You could do three easy things:

  1. Discard all fragments that have this value.
  2. fade the color map to 0 transparency when out of the threshold. (you should experiment with how many values you should fade).
  3. Use associative coloring (each color is multiply by its alpha) so you can alpha test directly.

Ido

Hi,

sounds good idea, and I will give it a try.

I would like to restate the problem as below:

For volume rendering, when the rendering threshold (say, the opacity map) is wider than the scalar range of the foreground of the dataset, the rendered object will have a surrounding layer with the color mixed/interpolated with that of the background.

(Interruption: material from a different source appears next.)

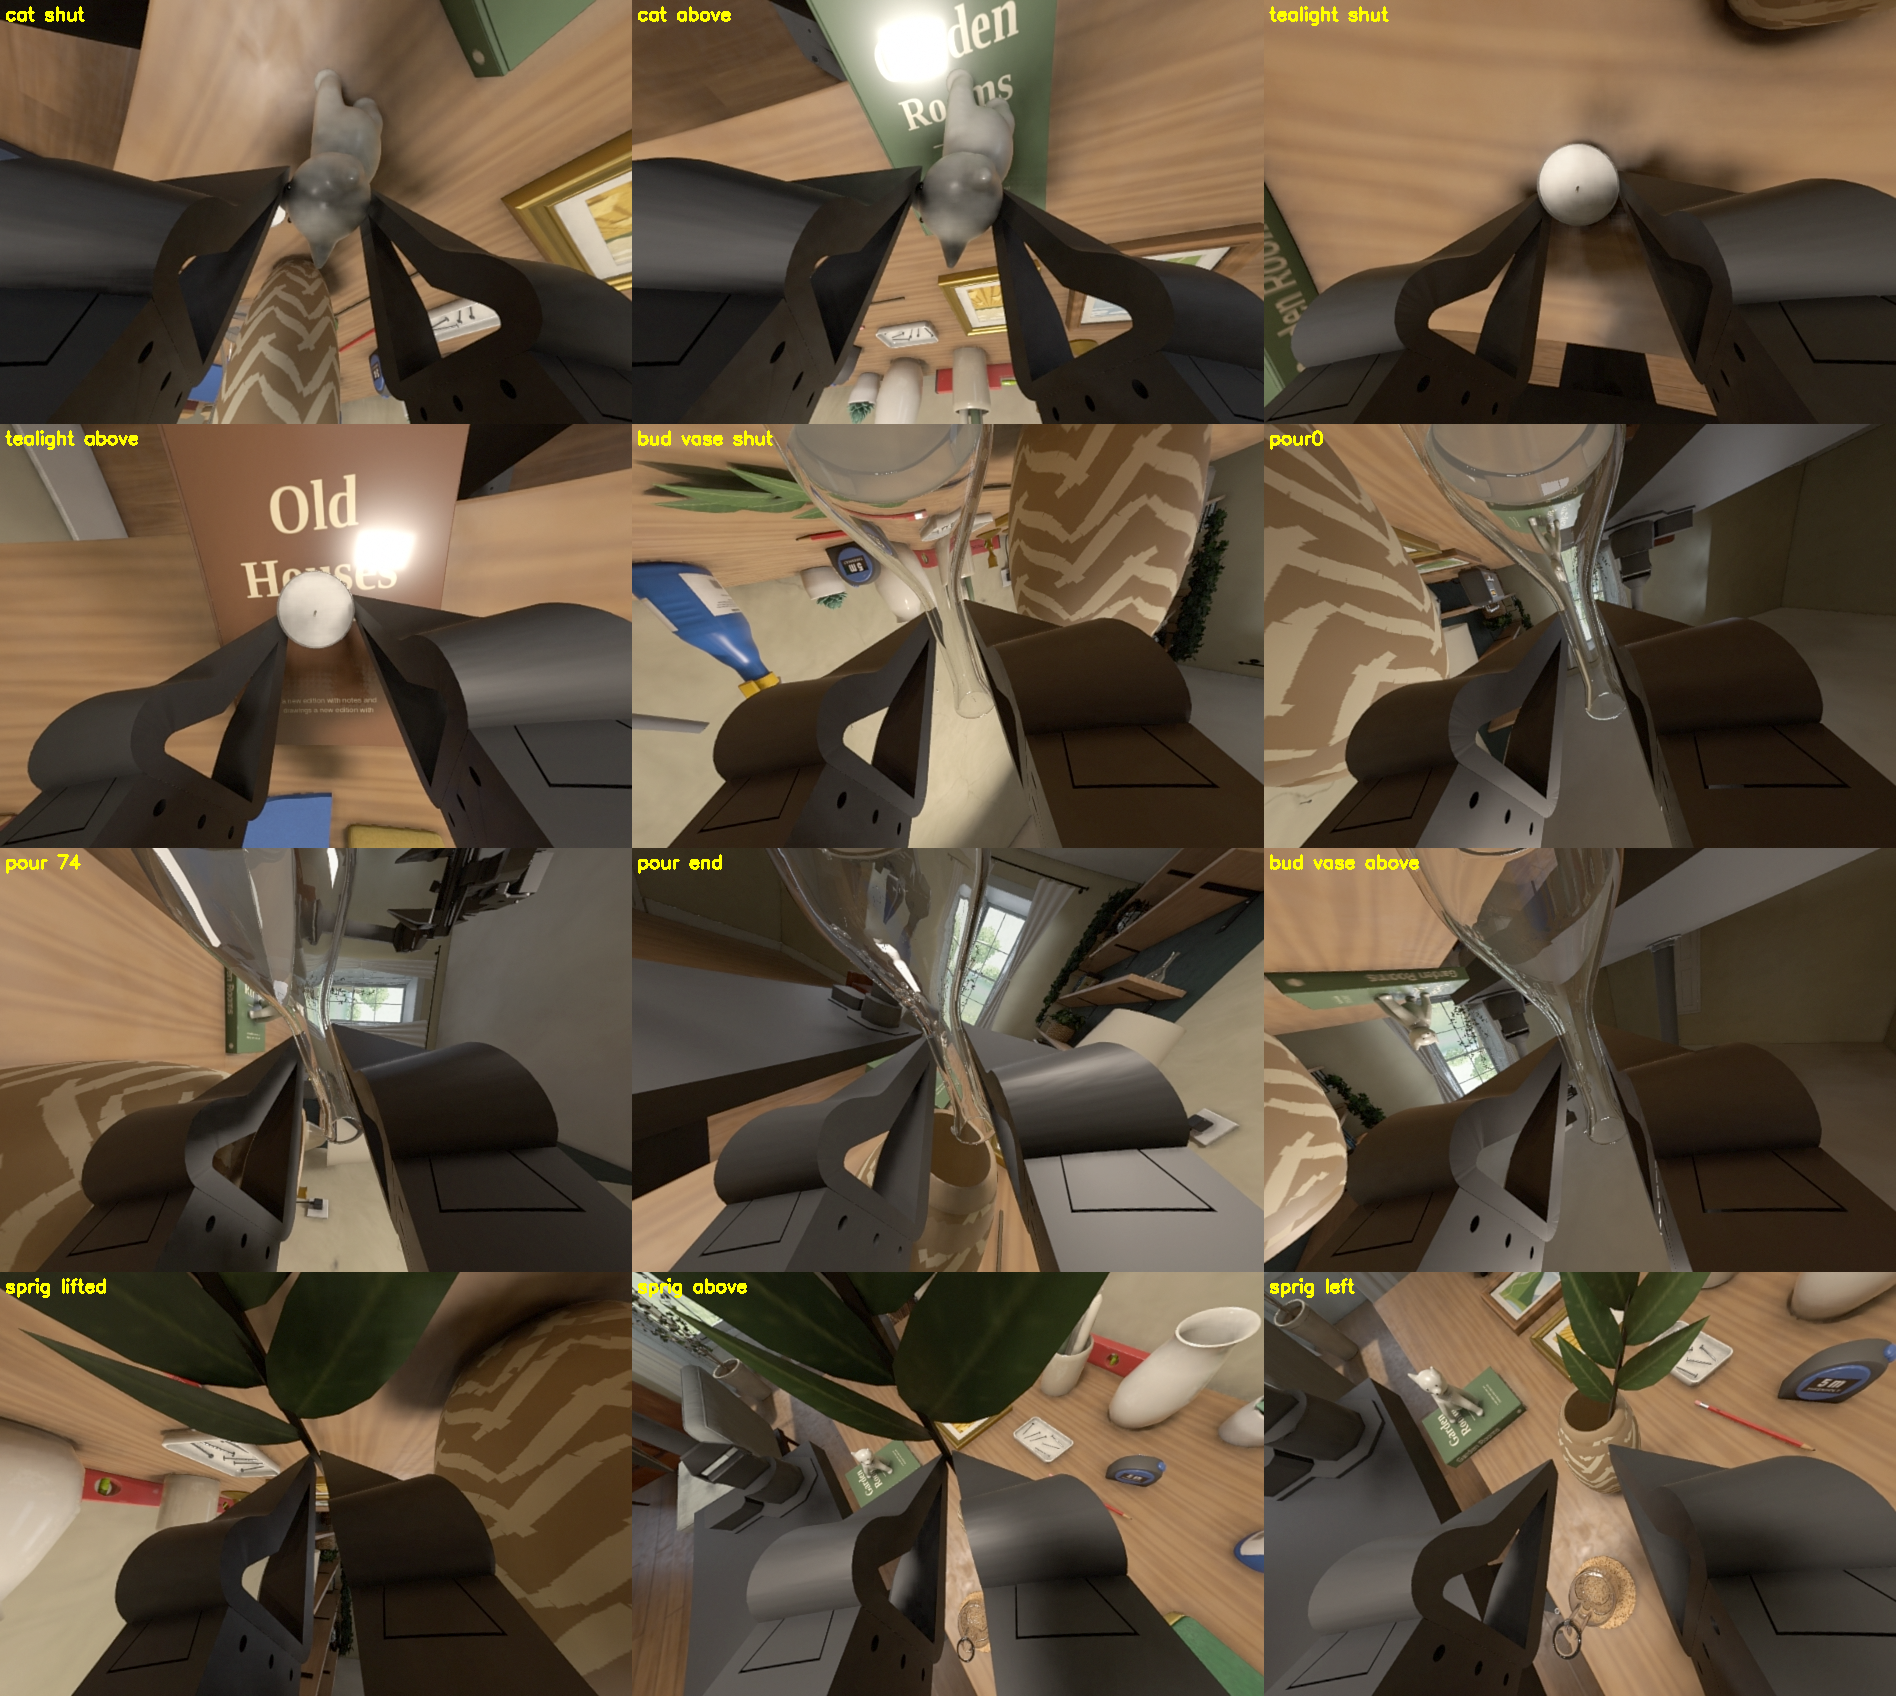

After I realized that the problem could be restated like this, I really feel it is a request to tell OpenGL that certain value is background, and should not participate in the interpolation.

How do you think?

Thanks,

Frank

a request to tell OpenGL that certain value is background, and should not participate in the interpolation

Do the interpolation yourself in fragement shader, and discard if one of the texture sample equals this value. Be prepared to slower performance.
Beware though : preventing the linear interpolation on the object edges like this, will make it severely aliased.

Now I got the feeling that this is going to solve the problem, but to be honest I have to learn the shader first.